A specific and well-studied area of disaster media is its use as a warning system and method of providing updated information. One such example in the United States is the Emergency Alert System (EAS), which uses several broadcast mediums to relay information in the event of an emergency. Generally, warnings take the structure of identifying potential hazards and ways to reduce those hazards. Warnings exist around several different disaster scenarios; for example, weather-related warnings are a common occurrence in most nations, whereas warnings for tornadoes, tsunamis, earthquakes, volcanic eruptions, and wildfires tend to be geographically specific.

Many types of disasters have a warning period. Some, such as many natural disasters, are more obvious and easier to comprehend. The warning period may vary from minutes to days, making media more relevant to the warning of some disasters over others. In some cases, such as tornadoes or hurricanes, the risk is seasonal and, hence, more predictable. In other instances, a crisis can surface without prior expectations, as in the case of earthquakes and terrorist attacks, making media less useful for a warning. Public response to warnings is primarily the result of the information that people have access to during the warning period, including pre-event public education. Therefore, access to media that provides needed warning information is essential to the success of such messages, which must be specific and targeted.
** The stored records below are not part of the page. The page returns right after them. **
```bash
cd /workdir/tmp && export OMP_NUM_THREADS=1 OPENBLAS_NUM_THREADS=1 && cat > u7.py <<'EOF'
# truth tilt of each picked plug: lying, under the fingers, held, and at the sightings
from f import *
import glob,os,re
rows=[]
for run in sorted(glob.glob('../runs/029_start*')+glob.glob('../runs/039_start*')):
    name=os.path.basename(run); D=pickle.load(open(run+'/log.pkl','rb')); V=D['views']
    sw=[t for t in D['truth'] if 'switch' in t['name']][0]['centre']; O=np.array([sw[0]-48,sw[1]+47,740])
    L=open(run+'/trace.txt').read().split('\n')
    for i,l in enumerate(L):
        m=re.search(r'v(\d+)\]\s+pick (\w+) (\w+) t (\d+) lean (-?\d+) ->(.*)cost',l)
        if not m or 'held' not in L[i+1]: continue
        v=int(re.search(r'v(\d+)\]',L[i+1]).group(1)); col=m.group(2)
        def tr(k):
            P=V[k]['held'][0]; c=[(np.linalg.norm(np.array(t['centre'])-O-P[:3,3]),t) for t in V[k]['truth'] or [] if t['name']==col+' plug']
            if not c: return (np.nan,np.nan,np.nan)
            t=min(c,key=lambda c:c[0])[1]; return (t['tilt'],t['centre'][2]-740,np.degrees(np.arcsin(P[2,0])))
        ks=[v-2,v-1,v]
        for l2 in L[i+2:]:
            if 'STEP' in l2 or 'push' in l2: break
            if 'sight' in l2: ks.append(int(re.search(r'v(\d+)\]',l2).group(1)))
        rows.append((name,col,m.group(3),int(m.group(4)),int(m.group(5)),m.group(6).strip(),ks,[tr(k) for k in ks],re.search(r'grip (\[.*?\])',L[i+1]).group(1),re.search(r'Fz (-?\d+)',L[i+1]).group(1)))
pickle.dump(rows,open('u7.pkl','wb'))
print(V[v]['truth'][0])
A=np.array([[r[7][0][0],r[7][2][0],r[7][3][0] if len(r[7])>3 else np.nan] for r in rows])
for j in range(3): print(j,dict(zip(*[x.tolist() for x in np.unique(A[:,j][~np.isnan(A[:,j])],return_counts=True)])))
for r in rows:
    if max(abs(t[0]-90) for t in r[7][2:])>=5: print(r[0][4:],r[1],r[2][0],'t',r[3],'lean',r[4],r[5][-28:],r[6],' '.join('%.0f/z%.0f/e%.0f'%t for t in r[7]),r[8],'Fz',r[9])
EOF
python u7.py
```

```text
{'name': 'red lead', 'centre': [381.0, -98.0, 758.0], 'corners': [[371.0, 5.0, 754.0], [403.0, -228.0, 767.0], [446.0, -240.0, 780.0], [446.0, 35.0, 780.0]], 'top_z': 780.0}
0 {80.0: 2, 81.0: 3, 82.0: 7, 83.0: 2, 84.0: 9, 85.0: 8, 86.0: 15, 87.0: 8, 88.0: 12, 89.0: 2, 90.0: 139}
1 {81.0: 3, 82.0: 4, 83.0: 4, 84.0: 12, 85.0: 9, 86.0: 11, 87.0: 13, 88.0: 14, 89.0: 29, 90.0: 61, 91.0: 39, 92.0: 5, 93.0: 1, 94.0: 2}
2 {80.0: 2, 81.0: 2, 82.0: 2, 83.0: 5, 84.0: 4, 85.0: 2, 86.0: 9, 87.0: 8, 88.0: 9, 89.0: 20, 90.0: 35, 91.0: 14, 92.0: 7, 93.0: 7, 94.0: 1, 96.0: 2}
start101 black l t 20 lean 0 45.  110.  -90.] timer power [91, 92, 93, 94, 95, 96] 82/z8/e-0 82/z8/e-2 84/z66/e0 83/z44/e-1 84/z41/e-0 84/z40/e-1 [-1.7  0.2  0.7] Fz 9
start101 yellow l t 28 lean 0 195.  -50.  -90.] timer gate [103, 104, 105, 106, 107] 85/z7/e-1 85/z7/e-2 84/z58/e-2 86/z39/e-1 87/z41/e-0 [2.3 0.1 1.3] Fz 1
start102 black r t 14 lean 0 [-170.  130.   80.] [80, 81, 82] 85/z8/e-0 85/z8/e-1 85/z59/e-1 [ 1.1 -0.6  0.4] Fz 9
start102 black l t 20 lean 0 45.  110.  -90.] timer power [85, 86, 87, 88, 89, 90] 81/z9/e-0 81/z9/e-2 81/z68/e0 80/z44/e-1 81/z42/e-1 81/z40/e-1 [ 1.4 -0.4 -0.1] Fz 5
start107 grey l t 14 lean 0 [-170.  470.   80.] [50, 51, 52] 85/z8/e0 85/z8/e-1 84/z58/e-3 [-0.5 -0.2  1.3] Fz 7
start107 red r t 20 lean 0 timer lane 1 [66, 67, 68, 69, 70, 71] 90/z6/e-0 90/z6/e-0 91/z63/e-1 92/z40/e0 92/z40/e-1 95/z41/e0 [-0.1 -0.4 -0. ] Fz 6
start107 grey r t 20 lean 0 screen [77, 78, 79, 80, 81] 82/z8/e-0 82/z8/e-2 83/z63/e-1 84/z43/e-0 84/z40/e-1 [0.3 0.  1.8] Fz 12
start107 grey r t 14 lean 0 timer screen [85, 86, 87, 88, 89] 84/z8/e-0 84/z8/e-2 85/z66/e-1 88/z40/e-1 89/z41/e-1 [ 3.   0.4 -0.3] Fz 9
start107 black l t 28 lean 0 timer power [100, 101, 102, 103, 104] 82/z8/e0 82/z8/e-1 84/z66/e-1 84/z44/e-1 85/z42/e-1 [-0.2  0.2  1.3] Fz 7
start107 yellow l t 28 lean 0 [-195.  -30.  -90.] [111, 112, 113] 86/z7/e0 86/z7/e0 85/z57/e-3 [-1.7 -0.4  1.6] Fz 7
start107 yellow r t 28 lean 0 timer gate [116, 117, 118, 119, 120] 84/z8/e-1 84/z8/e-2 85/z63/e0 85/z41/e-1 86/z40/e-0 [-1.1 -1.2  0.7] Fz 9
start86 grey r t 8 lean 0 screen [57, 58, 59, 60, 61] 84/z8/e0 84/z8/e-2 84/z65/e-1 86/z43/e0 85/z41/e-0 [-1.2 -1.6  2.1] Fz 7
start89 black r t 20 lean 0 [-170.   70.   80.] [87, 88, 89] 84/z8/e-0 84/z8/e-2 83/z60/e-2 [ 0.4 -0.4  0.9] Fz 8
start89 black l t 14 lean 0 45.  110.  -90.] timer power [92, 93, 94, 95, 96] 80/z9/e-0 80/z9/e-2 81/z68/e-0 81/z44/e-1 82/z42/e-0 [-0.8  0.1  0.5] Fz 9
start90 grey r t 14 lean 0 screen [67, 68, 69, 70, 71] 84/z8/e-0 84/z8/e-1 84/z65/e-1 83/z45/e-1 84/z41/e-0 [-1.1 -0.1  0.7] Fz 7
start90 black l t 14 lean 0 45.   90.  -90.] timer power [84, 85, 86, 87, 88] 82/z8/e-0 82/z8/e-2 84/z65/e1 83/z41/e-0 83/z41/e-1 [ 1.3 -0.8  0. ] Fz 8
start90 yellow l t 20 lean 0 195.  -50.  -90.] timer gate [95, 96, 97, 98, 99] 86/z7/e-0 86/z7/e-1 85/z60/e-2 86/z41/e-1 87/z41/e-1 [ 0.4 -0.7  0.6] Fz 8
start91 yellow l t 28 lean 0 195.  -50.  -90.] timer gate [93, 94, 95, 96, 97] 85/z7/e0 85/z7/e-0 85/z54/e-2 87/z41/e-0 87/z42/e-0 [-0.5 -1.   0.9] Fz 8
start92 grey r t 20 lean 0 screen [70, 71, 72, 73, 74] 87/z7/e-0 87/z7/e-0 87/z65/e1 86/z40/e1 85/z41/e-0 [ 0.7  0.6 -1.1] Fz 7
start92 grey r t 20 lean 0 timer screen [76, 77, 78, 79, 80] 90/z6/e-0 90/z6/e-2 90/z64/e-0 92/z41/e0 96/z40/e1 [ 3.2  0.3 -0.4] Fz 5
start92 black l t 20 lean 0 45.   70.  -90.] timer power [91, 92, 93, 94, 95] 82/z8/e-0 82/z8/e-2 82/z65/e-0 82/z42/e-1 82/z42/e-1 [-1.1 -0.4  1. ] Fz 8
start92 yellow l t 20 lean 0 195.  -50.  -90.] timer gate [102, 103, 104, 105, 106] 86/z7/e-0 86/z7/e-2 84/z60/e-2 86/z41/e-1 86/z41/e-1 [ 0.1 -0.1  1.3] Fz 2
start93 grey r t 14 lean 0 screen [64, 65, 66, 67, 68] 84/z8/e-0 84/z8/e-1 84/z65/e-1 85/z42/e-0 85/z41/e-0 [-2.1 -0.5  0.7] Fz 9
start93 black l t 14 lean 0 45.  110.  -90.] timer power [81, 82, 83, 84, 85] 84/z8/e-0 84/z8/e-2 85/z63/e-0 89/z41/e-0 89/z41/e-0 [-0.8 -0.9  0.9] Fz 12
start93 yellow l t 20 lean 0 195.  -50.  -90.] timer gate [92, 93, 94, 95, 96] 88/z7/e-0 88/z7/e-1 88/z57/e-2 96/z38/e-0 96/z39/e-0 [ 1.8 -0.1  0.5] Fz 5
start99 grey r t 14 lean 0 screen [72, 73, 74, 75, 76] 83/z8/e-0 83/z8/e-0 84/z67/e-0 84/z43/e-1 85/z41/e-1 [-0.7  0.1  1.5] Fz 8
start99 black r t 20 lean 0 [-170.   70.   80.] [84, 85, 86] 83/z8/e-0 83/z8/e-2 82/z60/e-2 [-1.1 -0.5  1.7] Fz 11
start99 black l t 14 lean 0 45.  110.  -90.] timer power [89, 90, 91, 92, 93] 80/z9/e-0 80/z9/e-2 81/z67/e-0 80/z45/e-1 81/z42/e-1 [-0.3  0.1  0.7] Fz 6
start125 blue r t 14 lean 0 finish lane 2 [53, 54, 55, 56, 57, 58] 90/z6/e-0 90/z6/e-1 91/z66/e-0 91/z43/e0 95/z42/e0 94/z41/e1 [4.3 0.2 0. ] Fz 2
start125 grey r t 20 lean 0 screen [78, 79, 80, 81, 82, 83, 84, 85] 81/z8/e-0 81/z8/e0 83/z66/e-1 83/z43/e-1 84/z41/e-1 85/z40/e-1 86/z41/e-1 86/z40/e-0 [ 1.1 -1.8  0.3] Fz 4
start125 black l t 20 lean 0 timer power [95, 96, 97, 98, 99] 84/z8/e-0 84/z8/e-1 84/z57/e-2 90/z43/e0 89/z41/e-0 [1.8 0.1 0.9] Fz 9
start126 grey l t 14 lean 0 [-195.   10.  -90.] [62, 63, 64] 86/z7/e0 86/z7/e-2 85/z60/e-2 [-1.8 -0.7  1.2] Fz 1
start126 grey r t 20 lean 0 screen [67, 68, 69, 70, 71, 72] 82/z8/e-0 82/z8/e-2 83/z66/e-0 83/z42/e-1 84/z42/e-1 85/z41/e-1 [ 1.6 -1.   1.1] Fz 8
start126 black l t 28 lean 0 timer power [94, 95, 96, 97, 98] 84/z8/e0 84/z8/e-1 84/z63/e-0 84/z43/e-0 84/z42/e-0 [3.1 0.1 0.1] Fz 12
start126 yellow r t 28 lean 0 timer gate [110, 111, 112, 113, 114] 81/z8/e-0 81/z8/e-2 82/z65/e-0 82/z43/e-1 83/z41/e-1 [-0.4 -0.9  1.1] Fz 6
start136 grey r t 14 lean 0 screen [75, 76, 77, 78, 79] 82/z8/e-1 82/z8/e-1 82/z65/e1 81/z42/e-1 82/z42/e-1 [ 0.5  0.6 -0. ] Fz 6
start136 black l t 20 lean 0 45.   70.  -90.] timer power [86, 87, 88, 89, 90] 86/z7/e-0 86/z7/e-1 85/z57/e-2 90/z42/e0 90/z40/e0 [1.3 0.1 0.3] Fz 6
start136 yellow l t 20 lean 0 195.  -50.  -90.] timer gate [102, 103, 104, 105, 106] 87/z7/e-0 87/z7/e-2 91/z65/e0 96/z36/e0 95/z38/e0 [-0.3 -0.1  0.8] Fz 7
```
The Internet has proven an increasingly effective tool to disseminate media, often in real-time. ReliefWeb posts approximately 150 maps and documents daily from over 2,000 sources such as the United Nations, governments, nongovernmental organizations (NGOs), academia, and the media, which can be read through RSS feeds. The U.S. Geological Survey Recent Earthquake RSS feed is embedded as news items or within maps using background coordinate fields.

Shortly after the 2010 Haiti earthquake, the online search engine Google established a service called People Finder, which operated as a freely accessible, multilingual, online database that could be used to search for and contribute information. While not officially verified, these records allowed relatives to get information when much of the traditional communication infrastructure had been destroyed. Various disaster relief organizations are quickly adopting these types of resources and applications, and many now disseminate information via services such as Twitter and create event-specific podcasts through services like iTunes.

Information Seeking and Comprehension

Another area media serves in disasters is information acquisition. Because disasters are unanticipated, often poorly prepared for, and accompanied by great risk, they usually cause a great deal of fear and uncertainty in the public. When uncertainty exists, which is a common feature of disasters, mediated information-seeking increases. Mass media is usually the dominant source that people turn to for information, possibly because mass media outlets are generally considered valuable and timely sources of information. Individuals use the media for information seeking during a disaster for several reasons, including to attempt to reduce uncertainty, obtain a sense of control, serve remedial processes, facilitate sensemaking, reduce psychological stress, obtain specific actions, and for learning.